Outline the limitations of a field experiment
More difficult to control CVs - observed changes in DV may not be due to the IVs. More difficult to establish cause and effect.
Ethical issues - participants may not have given informed consent. Invasion of privacy.
Natural Experiment
An experiment where the change in the IV is not brought about by the researcher but would have happened even if the researcher had not been there. Researcher records effect on DV.
Outline the strengths of a natural experiment
May be the only ethical option - it may be unethical to manipulate the IV, e.g. studying the effects of institutionalisation on children, so NE may be the only causal research that can be done for such topics.

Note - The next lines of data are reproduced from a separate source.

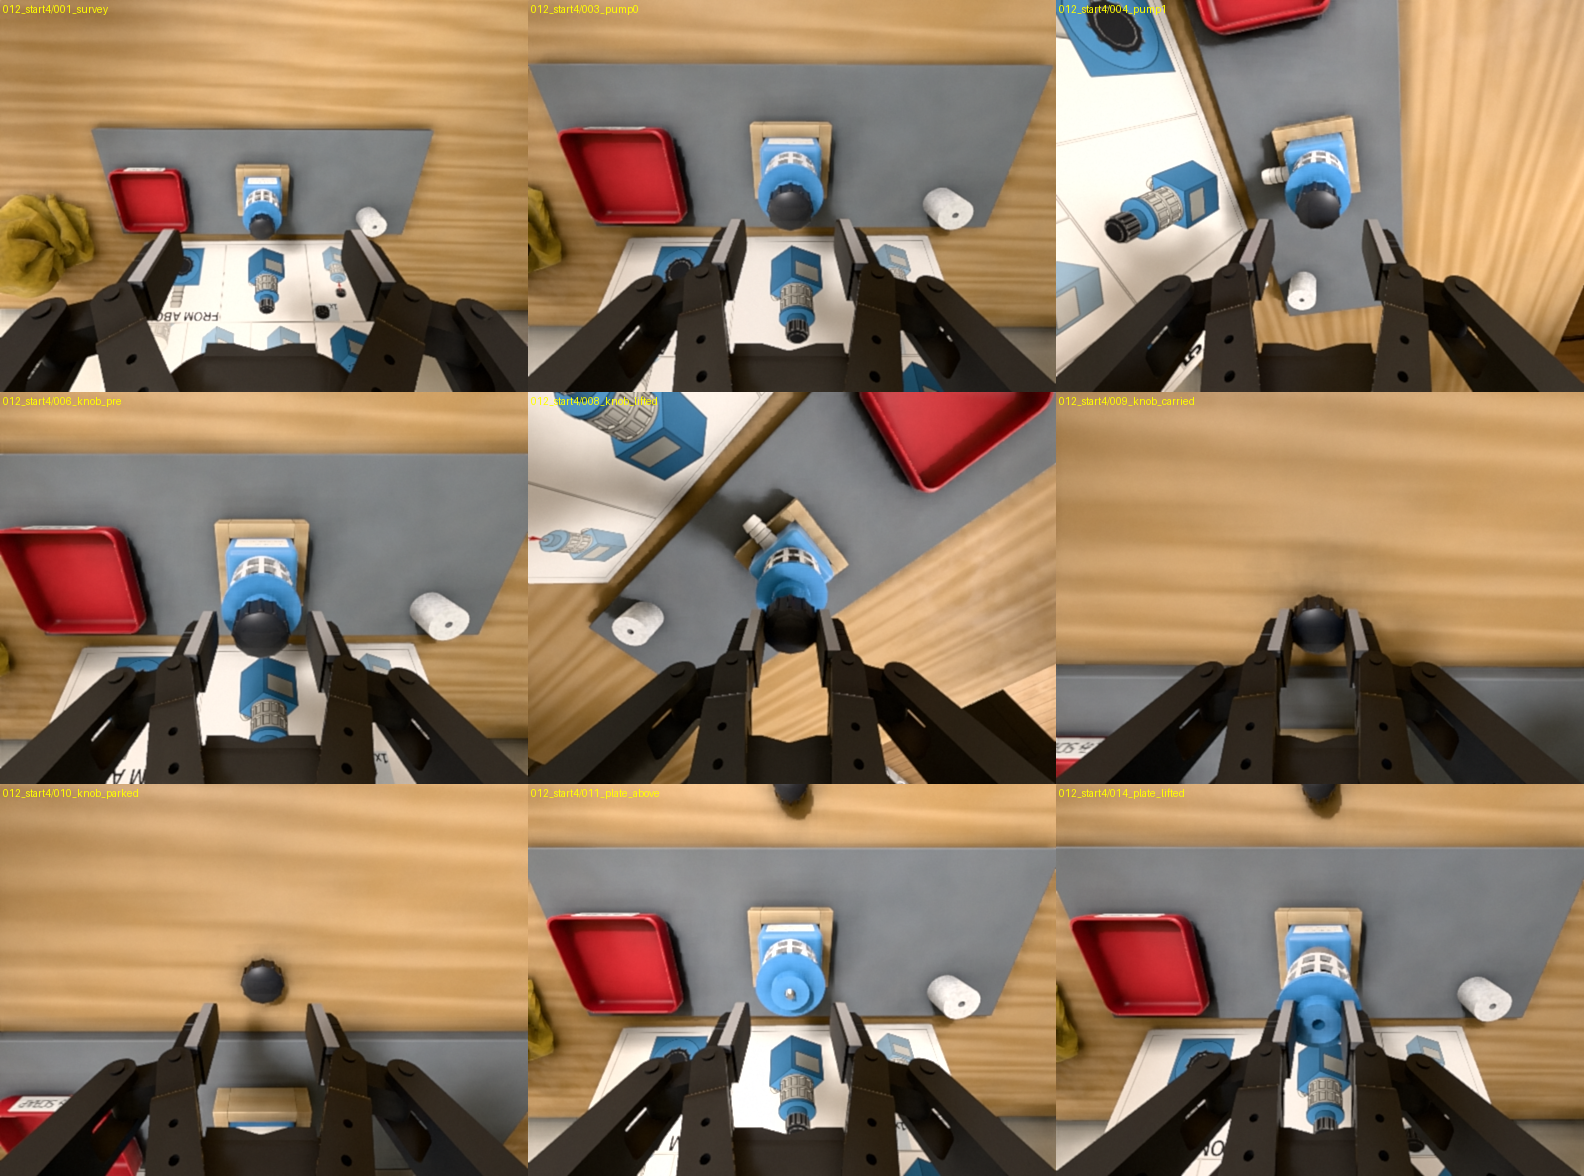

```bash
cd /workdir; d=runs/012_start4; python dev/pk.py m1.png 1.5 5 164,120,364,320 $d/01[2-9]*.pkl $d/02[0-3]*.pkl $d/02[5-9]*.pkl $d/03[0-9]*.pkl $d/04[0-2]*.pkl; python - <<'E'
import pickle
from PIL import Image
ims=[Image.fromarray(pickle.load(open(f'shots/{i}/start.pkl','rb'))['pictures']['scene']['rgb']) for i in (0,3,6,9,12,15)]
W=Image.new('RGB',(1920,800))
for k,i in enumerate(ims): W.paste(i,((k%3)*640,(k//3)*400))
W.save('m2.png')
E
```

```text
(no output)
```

Greater external validity - involve real-life issues so findings are more relevant.
Outline the limitations of a natural experiment
The natural event may only occur rarely - reduces opportunity for research and limit the scope for generalising findings to other situations.
Participants aren’t randomly allocated - experimenter has no control over which participants are placed in which condition as the IV is pre-existing. May result in CVs that aren’t controlled.
Quasi-experiment
IV is based on a pre-existing difference between people, e.g. age or gender. No one has manipulated this variable, it simply exists. DV may be naturally occurring (e.g. exam results) or may be measured by the experimenter.
Outline the strengths of a quasi experiment
Often high control - shares some strengths of lab experiments.
Comparisons can be made between people - the IV is a difference between people e.g. people with autism and people without. This means comparisons can be made.
Outline the limitations of a quasi experiment
Not randomly allocated - participant variables may have caused the change in the DV.
Causal relationships not demonstrated - researcher doesn’t manipulate/ control the IV. We cannot say for certain that any change in the DV was due to the IV.
Population
The large group of people that a researcher is interested in studying.
Sample
A group of people who take part in a research investigation. Drawn from a target population and it is presumed to be representative of that population.
Generalisation
The extent to which findings and conclusions from an investigation can be broadly applied to the population.
Bias
Over or under-represented sample. Limits the extent to which generalisations can be made to target population.
Opportunity Sample
People who are most available i.e. ones who are nearest/ easiest to obtain.
- Asking people nearby.
Evaluate opportunity sampling
✓ Quick method - convenient, one of the most popular sampling methods.
✗ Inevitably biased - sample is unrepresentative, drawn from a very specific area. Findings cannot always be generalised.
Volunteer Sample
Participants select themselves. Researchers advertise, for example, by placing an ad in the newspaper.
Evaluate volunteer sampling
✓ Participants are willing - know how much time and effort is involved and so are likely to engage more.
✗ Likely to be a biased sample - participants may share the same characteristics, e.g. keen and curious. Generalisation is limited.
Random Sample
Every person in the target population has an equal chance of being selected.
- Lottery method - all members are given a number and placed into a hat.
Evaluate random sampling
✓ Free from researcher bias - researcher has no influence over who is selected.
✗ Representation not guaranteed - still could produce a biased sample which limits ability to generalise.
Systematic Sample
Participants are selected using a set ‘pattern’ (sampling frame)
- Every nth person is selected from a list of the target population.
Evaluate systematic sampling
✓ Unbiased - first item is usually selected at random. Objective method.
✗ Time and effort.
Stratified Sample
Participants are selected according to their frequency in the target population.
- Subgroups (or strata) are identified, e.g. gender, age. Relative percentages of strata in population are reflected in the sample.
Evaluate stratified sampling
✓ Representative method - generalisability more likely.
✗ Stratification is not perfect - strata can’t reflect all the ways in which people are different. Complete representation isn’t possible.